Storia di Giacomo Bove: viaggi da Maranzana ai confini del mondo

Dall’infanzia in Piemonte alle spedizioni nell’Artico, in Sud America e in Congo. La breve vita dell’uomo che sognò l’Antartide

9 agosto 1887. Quel giorno, Verona respirò l’aria del mondo: dell’Artico, del Sud America, dell’Asia. Fu il sospiro finale di una vita breve, trascorsa a esplorare il globo e conclusa con un colpo di pistola alla testa.

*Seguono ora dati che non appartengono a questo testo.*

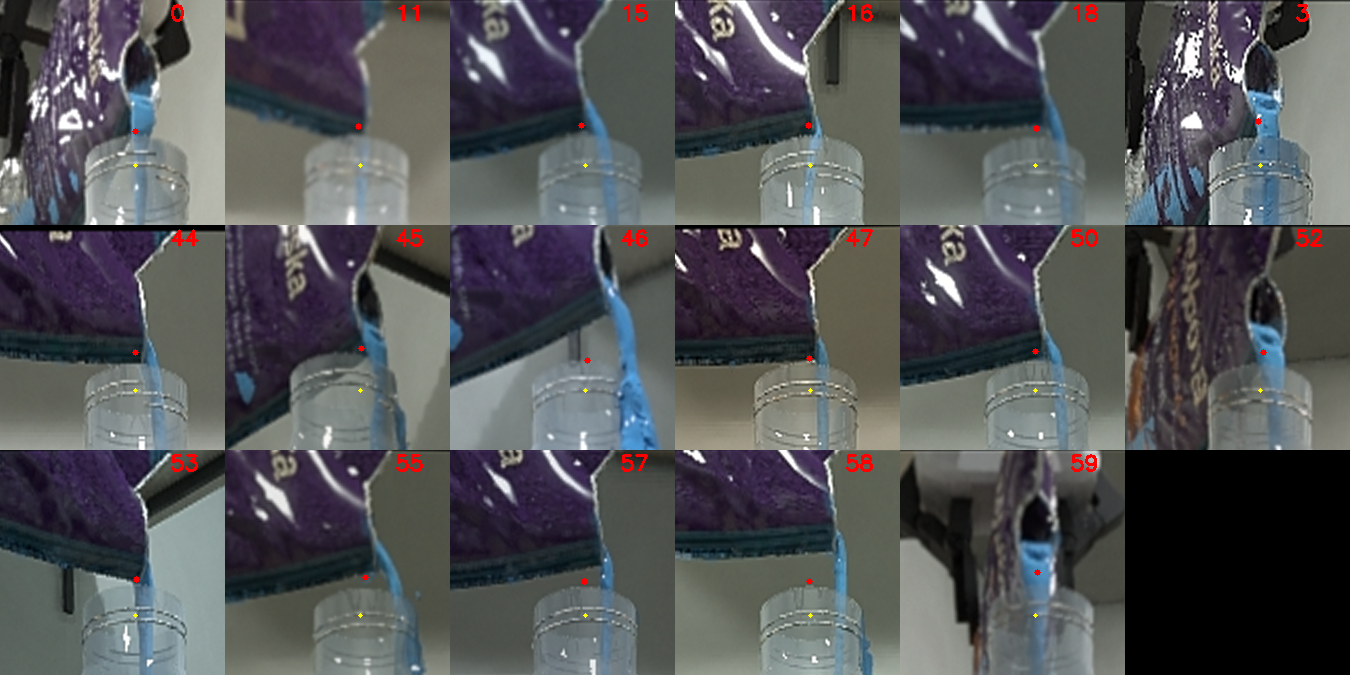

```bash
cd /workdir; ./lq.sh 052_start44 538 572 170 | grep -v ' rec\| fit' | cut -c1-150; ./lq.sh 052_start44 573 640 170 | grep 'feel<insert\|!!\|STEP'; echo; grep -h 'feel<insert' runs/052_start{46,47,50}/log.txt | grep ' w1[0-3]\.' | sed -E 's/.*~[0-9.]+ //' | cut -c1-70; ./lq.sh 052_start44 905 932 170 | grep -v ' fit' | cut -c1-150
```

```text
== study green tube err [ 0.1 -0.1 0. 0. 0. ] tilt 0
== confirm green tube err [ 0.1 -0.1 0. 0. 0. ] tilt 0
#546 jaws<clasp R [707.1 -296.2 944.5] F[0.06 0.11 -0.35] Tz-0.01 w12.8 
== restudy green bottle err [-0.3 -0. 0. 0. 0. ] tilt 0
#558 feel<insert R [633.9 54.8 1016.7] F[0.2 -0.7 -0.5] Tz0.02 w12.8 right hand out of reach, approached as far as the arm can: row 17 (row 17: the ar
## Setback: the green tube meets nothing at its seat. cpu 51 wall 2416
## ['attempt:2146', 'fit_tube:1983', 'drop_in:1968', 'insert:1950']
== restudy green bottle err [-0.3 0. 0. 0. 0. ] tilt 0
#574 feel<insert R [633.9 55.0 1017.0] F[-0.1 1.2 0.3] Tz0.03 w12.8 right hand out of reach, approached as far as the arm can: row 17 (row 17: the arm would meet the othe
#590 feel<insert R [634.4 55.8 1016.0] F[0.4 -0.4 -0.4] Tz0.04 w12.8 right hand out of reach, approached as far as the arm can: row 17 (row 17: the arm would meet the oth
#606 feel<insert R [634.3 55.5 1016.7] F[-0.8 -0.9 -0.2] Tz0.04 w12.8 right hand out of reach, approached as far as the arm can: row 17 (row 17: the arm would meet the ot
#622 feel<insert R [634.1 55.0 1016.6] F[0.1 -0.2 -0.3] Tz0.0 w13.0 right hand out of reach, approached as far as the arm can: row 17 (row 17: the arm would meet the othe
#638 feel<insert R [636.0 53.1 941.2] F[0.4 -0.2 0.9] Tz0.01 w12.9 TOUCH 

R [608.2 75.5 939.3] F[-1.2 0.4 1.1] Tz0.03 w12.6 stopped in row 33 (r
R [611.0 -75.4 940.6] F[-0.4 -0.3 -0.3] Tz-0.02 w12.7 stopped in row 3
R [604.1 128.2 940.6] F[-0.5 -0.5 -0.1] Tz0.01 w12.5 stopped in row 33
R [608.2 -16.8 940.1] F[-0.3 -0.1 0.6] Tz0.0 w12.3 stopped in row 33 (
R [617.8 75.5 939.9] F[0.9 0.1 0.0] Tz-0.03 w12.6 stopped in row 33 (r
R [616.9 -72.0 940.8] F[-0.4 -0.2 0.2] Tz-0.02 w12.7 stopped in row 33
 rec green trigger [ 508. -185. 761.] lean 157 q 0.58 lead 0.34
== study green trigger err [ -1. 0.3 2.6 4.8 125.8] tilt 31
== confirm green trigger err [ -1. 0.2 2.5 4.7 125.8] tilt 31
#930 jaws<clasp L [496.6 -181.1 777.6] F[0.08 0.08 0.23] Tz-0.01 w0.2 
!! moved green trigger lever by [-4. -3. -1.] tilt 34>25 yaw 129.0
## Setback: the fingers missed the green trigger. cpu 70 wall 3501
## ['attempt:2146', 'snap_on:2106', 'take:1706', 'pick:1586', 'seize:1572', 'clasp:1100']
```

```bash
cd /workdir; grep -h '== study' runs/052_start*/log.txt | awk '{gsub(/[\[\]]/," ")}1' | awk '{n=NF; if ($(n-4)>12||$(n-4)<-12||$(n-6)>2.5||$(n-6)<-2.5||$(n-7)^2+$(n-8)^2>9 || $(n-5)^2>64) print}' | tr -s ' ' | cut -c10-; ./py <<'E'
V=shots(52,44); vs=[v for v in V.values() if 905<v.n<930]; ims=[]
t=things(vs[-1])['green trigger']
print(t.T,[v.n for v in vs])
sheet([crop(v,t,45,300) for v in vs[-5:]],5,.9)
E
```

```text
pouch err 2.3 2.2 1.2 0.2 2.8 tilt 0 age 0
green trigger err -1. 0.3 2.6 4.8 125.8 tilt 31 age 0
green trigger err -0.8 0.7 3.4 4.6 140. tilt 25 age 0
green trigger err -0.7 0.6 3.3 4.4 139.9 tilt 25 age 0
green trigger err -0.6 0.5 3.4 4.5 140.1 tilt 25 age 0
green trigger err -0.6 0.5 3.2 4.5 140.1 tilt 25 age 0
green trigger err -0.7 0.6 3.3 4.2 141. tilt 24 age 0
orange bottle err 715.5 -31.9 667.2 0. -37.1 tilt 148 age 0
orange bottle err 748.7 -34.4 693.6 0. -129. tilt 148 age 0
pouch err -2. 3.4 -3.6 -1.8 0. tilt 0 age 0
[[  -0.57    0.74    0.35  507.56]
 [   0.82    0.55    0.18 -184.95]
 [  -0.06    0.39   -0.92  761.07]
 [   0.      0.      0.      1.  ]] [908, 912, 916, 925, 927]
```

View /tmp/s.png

Giacomo Bove aveva 35 anni quando si suicidò, un gesto estremo contro un futuro che non sarebbe più stato suo, costretto dai dolori della malattia.

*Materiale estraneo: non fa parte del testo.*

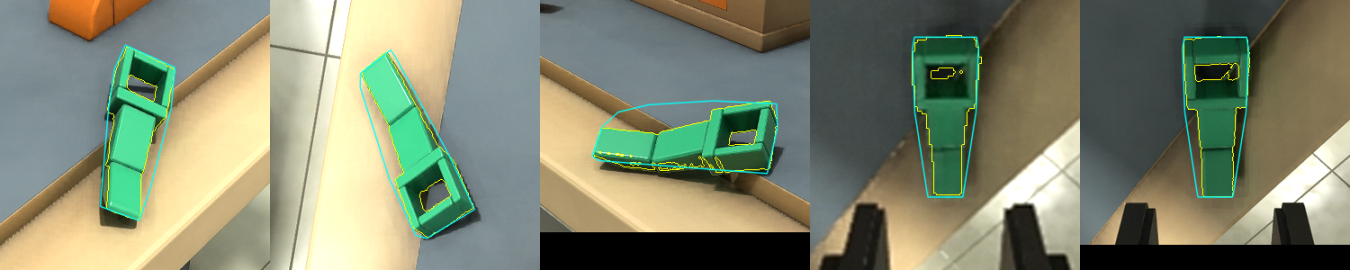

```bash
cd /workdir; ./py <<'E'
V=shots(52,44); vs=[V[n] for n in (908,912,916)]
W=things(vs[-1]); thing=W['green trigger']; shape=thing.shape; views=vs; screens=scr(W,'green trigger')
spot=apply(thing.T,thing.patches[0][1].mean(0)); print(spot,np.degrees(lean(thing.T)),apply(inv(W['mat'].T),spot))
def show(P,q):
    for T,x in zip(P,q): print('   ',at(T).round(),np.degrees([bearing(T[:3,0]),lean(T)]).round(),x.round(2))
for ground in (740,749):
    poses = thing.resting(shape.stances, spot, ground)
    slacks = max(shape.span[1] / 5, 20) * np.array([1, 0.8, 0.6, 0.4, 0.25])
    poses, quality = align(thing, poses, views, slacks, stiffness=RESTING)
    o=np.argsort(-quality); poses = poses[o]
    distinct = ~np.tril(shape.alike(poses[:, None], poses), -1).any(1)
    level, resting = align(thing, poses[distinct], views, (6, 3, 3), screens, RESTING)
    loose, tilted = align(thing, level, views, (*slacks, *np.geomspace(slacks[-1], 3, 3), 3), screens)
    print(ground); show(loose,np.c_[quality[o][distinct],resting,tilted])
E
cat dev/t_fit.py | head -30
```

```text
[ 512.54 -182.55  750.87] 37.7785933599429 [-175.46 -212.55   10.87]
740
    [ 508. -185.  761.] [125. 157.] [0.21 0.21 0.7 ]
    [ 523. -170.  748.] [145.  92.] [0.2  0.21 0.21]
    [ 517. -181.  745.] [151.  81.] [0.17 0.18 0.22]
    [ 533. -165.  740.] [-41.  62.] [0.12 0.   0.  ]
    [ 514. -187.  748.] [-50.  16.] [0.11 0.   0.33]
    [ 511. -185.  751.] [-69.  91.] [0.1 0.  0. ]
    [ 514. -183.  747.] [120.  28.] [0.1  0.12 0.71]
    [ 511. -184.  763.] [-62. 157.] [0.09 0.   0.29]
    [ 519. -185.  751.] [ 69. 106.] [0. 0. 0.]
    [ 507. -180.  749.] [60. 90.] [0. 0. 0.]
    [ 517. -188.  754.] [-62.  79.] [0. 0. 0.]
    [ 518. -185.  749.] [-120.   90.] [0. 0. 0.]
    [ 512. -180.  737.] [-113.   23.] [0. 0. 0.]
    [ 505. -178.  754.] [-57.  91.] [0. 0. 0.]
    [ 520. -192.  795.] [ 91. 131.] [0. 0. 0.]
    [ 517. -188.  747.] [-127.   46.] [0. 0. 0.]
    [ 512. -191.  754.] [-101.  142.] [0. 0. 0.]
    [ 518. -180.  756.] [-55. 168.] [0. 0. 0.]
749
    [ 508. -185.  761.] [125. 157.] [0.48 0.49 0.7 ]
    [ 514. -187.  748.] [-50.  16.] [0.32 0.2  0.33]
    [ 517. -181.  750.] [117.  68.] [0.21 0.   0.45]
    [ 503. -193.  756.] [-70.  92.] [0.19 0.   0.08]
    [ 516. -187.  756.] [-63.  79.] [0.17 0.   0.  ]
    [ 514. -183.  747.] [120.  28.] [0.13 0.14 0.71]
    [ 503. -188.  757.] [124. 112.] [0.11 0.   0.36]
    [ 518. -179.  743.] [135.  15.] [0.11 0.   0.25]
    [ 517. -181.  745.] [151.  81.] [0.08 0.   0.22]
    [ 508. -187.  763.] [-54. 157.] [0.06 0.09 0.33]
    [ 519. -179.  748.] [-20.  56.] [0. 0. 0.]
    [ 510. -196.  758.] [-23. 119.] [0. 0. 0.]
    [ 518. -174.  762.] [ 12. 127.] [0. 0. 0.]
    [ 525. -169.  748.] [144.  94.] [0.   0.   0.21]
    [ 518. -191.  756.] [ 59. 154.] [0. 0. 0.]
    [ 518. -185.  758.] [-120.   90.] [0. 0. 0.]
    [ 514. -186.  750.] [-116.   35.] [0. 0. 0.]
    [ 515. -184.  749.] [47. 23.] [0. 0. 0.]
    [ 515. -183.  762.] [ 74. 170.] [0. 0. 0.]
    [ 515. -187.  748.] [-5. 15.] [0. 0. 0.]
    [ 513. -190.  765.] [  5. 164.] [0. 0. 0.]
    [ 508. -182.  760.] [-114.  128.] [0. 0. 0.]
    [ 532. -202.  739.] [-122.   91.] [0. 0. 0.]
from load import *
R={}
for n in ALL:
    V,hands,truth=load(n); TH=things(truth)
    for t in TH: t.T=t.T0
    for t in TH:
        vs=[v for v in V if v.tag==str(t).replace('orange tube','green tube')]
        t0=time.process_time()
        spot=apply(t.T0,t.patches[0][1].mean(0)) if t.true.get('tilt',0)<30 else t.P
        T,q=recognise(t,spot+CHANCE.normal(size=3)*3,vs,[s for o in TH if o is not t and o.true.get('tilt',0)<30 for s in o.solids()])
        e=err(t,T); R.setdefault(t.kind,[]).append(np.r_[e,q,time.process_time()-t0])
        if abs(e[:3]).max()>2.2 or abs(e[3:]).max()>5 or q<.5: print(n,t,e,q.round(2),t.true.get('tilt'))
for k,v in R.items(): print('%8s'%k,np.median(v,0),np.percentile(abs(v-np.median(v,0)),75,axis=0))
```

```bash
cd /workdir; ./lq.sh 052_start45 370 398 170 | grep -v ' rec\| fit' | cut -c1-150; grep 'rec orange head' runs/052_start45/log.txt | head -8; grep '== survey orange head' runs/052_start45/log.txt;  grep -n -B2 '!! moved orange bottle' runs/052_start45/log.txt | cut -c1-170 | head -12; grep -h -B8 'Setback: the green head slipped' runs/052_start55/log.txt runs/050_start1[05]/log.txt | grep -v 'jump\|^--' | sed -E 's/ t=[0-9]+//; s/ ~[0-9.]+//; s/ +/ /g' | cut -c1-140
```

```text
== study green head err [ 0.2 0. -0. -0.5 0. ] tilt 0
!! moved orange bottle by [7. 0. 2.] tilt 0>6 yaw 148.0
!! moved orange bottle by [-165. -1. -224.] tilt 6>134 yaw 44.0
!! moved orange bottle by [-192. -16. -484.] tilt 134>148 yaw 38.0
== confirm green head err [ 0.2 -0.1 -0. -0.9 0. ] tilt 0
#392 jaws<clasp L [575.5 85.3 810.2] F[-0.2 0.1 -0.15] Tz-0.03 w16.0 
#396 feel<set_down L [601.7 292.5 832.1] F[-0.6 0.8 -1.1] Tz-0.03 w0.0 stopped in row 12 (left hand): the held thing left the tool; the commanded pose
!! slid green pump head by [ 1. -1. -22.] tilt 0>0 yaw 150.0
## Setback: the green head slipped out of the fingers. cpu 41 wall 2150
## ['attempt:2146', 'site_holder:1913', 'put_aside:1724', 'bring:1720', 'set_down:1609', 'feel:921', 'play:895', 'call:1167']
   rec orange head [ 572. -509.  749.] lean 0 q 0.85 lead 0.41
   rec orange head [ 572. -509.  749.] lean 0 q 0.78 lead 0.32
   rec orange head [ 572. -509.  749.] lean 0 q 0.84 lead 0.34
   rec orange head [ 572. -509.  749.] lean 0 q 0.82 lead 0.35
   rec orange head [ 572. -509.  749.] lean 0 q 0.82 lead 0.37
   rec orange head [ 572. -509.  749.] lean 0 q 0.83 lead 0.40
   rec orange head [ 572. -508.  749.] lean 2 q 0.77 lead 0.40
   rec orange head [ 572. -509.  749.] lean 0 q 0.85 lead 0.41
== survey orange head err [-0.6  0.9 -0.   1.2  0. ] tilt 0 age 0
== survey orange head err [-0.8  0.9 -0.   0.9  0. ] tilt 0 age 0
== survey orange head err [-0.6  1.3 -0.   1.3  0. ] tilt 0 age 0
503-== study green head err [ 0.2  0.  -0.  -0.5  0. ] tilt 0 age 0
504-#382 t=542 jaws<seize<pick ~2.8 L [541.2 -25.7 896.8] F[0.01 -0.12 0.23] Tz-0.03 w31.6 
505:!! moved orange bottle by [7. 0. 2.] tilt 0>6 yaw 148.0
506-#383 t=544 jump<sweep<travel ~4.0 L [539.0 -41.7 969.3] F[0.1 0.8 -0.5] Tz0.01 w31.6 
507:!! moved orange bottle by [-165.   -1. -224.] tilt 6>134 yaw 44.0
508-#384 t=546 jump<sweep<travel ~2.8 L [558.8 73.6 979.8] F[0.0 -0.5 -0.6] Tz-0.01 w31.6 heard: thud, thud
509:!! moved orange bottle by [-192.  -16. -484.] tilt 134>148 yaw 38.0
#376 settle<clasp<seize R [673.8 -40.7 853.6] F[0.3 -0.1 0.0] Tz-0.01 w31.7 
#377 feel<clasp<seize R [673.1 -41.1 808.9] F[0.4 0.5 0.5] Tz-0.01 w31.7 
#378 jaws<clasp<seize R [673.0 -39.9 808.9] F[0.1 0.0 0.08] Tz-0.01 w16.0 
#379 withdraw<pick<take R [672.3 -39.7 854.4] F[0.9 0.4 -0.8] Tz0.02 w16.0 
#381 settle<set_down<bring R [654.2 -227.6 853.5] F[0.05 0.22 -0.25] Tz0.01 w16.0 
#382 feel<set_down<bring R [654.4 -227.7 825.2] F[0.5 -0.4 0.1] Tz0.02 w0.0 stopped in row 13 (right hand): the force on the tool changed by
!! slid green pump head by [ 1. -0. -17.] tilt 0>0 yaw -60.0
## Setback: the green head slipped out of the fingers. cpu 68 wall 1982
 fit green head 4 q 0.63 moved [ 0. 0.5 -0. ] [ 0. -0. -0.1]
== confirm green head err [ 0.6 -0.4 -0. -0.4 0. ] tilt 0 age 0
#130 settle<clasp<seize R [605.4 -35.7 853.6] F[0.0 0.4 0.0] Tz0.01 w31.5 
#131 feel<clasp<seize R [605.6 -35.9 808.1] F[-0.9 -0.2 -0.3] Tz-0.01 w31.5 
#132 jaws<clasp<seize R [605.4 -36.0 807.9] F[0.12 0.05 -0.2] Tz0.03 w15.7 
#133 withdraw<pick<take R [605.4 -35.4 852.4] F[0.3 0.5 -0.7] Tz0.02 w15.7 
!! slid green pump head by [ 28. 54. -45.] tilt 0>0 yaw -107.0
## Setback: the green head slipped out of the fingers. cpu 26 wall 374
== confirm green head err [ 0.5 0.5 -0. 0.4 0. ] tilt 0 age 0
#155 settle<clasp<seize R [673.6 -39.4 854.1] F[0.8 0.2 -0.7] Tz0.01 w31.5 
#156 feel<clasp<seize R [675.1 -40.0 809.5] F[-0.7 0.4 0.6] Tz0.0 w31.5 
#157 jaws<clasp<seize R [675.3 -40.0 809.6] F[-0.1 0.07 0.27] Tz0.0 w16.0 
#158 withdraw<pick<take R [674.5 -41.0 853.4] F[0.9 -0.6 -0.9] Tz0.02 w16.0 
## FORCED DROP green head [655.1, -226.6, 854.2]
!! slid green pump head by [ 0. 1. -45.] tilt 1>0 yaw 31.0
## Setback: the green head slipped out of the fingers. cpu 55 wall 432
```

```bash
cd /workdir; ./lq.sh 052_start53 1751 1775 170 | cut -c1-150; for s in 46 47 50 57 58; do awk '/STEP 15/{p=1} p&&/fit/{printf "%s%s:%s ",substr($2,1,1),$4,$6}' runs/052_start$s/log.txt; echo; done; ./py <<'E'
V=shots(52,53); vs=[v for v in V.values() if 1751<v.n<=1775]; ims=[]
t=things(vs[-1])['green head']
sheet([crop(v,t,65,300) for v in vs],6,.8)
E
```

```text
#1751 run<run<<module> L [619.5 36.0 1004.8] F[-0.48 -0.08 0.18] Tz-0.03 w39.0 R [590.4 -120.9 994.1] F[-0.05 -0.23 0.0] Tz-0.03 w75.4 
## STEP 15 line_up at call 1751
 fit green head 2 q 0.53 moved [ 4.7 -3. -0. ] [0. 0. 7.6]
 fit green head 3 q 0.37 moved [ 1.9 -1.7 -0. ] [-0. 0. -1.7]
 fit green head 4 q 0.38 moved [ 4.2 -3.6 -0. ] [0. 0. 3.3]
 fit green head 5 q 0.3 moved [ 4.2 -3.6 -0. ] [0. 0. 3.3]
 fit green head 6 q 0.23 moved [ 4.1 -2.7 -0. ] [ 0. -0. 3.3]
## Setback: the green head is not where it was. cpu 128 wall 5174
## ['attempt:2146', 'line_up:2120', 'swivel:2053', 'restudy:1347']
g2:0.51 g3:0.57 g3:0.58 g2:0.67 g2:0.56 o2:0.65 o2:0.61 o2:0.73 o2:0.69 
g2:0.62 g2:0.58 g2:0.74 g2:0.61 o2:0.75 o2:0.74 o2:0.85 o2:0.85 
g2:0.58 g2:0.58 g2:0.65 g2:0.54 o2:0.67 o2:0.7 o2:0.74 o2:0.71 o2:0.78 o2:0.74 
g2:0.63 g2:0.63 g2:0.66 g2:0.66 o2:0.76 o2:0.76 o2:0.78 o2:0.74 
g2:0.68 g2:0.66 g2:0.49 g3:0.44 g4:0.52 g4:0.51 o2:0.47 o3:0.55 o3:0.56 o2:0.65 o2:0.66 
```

 Da qui ha preso avvio il racconto di Eugenio Carena, presentato domenica alla Casa Museo di Giacomo Bove, a Maranzana: un'immaginazione degli ultimi istanti prima della morte dell'esploratore, un viaggio verso la fine intriso di suggestioni letterarie, in particolare “Cuore di tenebra” di Joseph Conrad, a richiamo dell’ultima spedizione di Bove in Congo, dove si ammalò.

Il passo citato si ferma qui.